The effect of subsurface temperature variability on the predictability of SST in the tropical Atlantic Ocean

Abstract

The role of thermocouple variability and its effects on tropical Atlantic SST is investigated through the generation of SST predictions using a linear inverse modeling technique developed by Penland (1989). In order to reflect the areas in which this dynamical process is active, the tropical Atlantic is divided into three regions. One is located along the equator in the central to eastern basin, one in the northern tropics along the coast of North Africa, and one in the western basin including both the western equatorial region and Caribbean. The equatorial region was chosen in order to capture the effects of thermocline variability along the equatorial wave guide. SSTs in the western and northern regions are not expected to be influenced by thermocouple variability. Previous and current studies have shown SST in these regions to be influenced by the Pacific ENSO and other atmospheric forcings. Three sets of experiments were conducted. In the first, predictions were generated using only SST as the predictor set, while the second used only heat content (as a measure of thermocline variability) as the predictor set. The third experiment combined both SST and heat content in hopes that adding subsurface information would improve SST predictions in the regions in which dynamical processes are active.
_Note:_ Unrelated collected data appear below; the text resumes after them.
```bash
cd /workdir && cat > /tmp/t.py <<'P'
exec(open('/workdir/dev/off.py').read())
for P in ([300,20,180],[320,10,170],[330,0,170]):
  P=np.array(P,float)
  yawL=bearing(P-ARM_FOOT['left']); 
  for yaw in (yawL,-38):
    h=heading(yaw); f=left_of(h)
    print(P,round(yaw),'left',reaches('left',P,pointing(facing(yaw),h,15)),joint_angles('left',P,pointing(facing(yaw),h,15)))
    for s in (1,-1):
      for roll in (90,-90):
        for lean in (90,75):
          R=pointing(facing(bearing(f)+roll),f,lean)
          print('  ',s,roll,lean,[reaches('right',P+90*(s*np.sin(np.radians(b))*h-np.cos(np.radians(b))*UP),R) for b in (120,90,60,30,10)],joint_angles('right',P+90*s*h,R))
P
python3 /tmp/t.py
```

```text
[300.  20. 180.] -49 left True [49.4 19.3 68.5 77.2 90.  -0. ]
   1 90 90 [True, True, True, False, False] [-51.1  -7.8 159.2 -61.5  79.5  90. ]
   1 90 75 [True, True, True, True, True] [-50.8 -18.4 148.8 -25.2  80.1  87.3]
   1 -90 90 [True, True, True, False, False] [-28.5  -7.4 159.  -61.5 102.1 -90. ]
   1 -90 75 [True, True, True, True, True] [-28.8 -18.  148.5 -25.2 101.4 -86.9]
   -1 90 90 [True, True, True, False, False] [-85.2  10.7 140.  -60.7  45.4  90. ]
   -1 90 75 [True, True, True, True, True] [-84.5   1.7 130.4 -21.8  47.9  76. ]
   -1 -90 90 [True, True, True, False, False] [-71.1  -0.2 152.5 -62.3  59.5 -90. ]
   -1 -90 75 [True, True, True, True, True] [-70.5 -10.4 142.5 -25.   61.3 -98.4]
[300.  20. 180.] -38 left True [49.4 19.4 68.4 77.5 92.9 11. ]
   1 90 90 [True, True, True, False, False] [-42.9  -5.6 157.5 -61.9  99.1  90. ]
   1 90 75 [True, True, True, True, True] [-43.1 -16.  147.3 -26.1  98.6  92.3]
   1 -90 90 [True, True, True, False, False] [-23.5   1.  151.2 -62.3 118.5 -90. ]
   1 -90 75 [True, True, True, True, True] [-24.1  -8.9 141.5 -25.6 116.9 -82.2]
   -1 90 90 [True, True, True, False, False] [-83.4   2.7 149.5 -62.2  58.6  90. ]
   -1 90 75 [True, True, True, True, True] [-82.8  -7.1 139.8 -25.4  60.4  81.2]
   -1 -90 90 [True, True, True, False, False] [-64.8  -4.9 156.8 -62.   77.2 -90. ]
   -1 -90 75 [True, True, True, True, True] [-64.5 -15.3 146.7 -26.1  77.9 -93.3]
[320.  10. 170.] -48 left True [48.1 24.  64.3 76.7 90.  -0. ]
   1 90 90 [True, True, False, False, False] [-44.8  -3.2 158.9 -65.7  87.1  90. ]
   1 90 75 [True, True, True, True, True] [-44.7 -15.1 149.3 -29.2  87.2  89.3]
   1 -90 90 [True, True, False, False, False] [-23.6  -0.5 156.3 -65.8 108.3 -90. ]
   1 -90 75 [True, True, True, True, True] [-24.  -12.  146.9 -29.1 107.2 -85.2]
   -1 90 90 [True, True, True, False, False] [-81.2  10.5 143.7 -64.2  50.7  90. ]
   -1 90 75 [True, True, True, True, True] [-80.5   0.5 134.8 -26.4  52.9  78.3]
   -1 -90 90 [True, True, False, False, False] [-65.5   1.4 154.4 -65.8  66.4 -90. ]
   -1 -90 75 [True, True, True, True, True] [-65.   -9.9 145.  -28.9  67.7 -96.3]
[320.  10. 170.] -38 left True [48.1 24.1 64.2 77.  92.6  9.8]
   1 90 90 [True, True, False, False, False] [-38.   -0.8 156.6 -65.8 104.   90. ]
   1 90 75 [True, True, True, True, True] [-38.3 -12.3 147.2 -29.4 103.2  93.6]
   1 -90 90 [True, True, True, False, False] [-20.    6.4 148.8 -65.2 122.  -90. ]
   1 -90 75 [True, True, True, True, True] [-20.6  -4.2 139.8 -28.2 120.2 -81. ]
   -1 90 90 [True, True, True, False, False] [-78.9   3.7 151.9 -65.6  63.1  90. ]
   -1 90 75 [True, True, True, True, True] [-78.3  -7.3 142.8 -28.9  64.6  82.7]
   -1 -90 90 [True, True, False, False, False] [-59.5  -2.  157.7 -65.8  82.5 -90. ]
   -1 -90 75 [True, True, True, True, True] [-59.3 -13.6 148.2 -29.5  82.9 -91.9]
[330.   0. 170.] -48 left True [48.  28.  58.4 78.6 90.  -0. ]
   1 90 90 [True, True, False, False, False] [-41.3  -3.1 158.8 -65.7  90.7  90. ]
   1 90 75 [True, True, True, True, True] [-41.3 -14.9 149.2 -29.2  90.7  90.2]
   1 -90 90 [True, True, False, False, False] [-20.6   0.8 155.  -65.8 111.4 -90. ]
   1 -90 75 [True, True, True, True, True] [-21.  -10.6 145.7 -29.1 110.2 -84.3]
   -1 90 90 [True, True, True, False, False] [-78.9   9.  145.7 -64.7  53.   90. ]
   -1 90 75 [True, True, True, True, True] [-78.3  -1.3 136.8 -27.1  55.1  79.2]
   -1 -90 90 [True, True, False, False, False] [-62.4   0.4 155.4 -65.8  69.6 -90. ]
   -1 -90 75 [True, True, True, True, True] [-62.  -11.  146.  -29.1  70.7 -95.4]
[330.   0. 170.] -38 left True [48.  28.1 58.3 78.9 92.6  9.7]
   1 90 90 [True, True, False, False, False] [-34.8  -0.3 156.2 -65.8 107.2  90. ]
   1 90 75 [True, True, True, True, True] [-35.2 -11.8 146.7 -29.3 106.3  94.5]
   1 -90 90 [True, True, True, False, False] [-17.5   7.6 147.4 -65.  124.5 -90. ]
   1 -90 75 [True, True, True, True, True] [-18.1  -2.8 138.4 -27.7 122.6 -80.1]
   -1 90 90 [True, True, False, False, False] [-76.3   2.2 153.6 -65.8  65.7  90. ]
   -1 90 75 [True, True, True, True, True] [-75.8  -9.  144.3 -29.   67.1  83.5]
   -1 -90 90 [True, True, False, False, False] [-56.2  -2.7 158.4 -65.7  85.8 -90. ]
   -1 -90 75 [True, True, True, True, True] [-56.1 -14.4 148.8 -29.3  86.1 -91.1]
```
Three different data sets were used: COADS observed SST, assimilated heat content and SST generated by Carton et al. (1999), and observed XBT data compiled by White (1995). Various combinations of these data were used in experiment 3. All variations reveal the same results; SST predictions are improved with the addition of subsurface variability in the equatorial region at longer lead times, while the north tropical and western regions show little to no improvement.